Opinion
NO. 2015-KK-2001
02-19-2016
ON WRIT OF CERTIORARI TO THE COURT OF APPEAL, FIRST CIRCUIT, PARISH OF WEST FELICIANA JOHNSON, C.J., would grant the writ application, and assigns reasons:
In my view, the defendant, David Brown, is entitled to a new penalty phase trial because he was denied an opportunity to present compelling mitigating evidence that he did not have specific intent to kill. The state concedes that it withheld the statement of inmate Richard Domingue, which supports defendant Brown's defense theory that he was less culpable in the killing of the correctional officer, Captain David Knapps.
Defendant is one of five inmates ("The Angola Five") who attempted to escape from The Angola State penitentiary; Captain Knapps was killed during the inmates' escape attempt. After defendant was convicted and sentenced to death, he learned that the state was in possession of a statement from another inmate, Domingue, who was not involved in the escape attempt. Domingue had been housed in the same tier at Angola as Barry Edge, one of The Angola Five inmates. According to Domingue, Edge confided to him that he and Jeff Clark hatched the plan to kill Captain Knapps. As Domingue related Edge's plan, the other three defendants (including David Brown), were neither aware of the plan to kill Captain Knapps nor were they directly involved:
[W]e could have let him live. But me and Jeff [Clark] made the decision at that time because all these other[s]... that was involved
they couldn't seem to get their head tighter when they were, you know, everything went down. [Edge] said me [Edge] and Jeff decided we're going to kill him. I mean it was just like shhh. It was like [Edge] flipped a switch and they killed him.(Domingue Trans., p. 13) (Exh. A to Defendant Motion for New Trial).

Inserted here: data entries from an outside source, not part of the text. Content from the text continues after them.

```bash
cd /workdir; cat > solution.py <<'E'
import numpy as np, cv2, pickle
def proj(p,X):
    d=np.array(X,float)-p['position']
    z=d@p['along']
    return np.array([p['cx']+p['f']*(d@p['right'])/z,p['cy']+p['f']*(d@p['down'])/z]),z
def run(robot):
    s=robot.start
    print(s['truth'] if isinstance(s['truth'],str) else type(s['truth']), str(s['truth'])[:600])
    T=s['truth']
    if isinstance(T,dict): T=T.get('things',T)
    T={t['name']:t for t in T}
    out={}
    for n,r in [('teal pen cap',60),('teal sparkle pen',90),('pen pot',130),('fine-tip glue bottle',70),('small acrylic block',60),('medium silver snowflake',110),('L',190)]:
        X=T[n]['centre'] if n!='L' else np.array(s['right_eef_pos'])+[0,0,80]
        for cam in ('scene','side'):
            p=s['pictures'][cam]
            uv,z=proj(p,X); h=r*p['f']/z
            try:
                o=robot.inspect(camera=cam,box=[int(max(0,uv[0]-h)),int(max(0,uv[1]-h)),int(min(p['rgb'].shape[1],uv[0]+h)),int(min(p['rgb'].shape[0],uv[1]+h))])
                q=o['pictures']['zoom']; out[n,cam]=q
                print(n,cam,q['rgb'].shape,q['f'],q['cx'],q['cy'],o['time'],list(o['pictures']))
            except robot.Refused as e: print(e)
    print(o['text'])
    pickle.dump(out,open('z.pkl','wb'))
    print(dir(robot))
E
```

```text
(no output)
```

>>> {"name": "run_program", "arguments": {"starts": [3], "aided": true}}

The statement inculpates Brown's co-defendants Barry Edge and Jeff Clark as the individuals who made the decision to kill Captain Knapps. Domingue's statement could have been used by the defendant to persuade the jury that since he was not directly involved in the decision to kill Knapps, he should be sentenced to life imprisonment rather than given the death penalty.
Given the severity of capital cases, the jury must not be precluded from considering, "as a mitigating factor, any aspect of a defendant's character or record and any of the circumstances of the offense that the defendant proffers as a basis for a sentence less than death." Lockett v. Ohio, 438 U.S. 586, 605, 98 S. Ct. 2954, 2965, 57 L. Ed. 2d 973 (1978). Thus, Domingue's statement is material to the jury's task of determining an appropriate penalty. See , e.g. Banks v. Dretke, 540 U.S. 668 (2004).
The district court explained that, in granting the new trial, the defendant was essentially deprived of the defense of showing a lesser "moral culpability" for the murder, a defense which "remains one of the significant issues in capital sentencing." State v. Louviere, 200-2085, p.18 (La. 9/4/02), 833 So.2d 885, 899 n. 15, citing Atkins v. Virginia, 536 U.S. 304 (2002). Furthermore, the appellate court failed to consider that the "[t]he decision on a motion for a new trial rests within the sound discretion of the trial judge and that ruling should not be disturbed on appeal, absent a clear showing of an abuse of discretion. State v. Cox, 2010-2072 (La. 11/19/10), 48 So.3d 275 (per curiam)."
This court in State v. Bright, 2002-2793, pp. 5-6 (La. 5/25/04), 875 So.2d 37, 41-42 explained that the constitutional standards described in Brady v. Maryland, 373 U.S. 83 (1963), must apply to the guilt phase of a trial and must be strictly applied to the penalty phase trial as well.
... [T]he reviewing court does not put the withheld evidence to an outcome-determinative test in which it weighs the probabilities that the petitioner would have obtained an acquittal at trial or might do so at a second trial. Instead, a Brady violation occurs when the "evidentiary suppression 'undermines confidence in the outcome of the trial.'"Bright, 2002-2793, p.6 (La. 5/25/04), 875 So.2d 37, 42, quoting Kyles v. Whitley, 514 U.S. 419, 434 (1995), quoting United States v. Bagley, 473 U.S. 667, 676 (1985).
My confidence in the outcome of this penalty phase trial has been undermined. Thus, I find the district court was correct in granting the new penalty phase trial.